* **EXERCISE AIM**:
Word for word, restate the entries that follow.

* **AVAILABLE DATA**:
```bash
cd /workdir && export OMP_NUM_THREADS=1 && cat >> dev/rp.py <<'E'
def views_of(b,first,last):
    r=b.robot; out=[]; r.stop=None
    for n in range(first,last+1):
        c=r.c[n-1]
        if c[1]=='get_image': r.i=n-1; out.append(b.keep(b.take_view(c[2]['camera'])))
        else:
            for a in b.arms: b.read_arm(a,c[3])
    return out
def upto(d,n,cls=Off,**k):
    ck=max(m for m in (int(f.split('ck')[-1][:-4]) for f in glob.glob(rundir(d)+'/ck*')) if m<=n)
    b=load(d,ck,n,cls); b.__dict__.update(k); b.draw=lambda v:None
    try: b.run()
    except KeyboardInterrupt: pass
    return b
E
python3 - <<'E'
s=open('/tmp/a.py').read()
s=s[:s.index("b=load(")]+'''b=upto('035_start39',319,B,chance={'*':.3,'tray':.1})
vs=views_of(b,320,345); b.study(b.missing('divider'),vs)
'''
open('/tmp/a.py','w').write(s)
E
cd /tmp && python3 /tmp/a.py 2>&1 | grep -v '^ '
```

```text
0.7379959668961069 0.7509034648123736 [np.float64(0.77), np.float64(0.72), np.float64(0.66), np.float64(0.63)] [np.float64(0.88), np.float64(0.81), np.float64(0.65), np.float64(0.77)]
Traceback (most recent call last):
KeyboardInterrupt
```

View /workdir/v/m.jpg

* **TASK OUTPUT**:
```bash
cd /workdir && export OMP_NUM_THREADS=1 && cat >> dev/rp.py <<'E'
def views_of(b,first,last):
    r=b.robot; out=[]; r.stop=None
    for n in range(first,last+1):
        c=r.c[n-1]
        if c[1]=='get_image': r.i=n-1; out.append(b.keep(b.take_view(c[2]['camera'])))
        else:
            for a in b.arms: b.read_arm(a,c[3])
    return out
def upto(d,n,cls=Off,**k):
    ck=max(m for m in (int(f.split('ck')[-1][:-4]) for f in glob.glob(rundir(d)+'/ck*')) if m<=n)
    b=load(d,ck,n,cls); b.__dict__.update(k); b.draw=lambda v:None
    try: b.run()
    except KeyboardInterrupt: pass
    return b
E
python3 - <<'E'
s=open('/tmp/a.py').read()
s=s[:s.index("b=load(")]+'''b=upto('035_start39',319,B,chance={'*':.3,'tray':.1})
vs=views_of(b,320,345); b.study(b.missing('divider'),vs)
'''
open('/tmp/a.py','w').write(s)
E
cd /tmp && python3 /tmp/a.py 2>&1 | grep -v '^ '
```

```text
0.7379959668961069 0.7509034648123736 [np.float64(0.77), np.float64(0.72), np.float64(0.66), np.float64(0.63)] [np.float64(0.88), np.float64(0.81), np.float64(0.65), np.float64(0.77)]
Traceback (most recent call last):
KeyboardInterrupt
```

View /workdir/v/m.jpg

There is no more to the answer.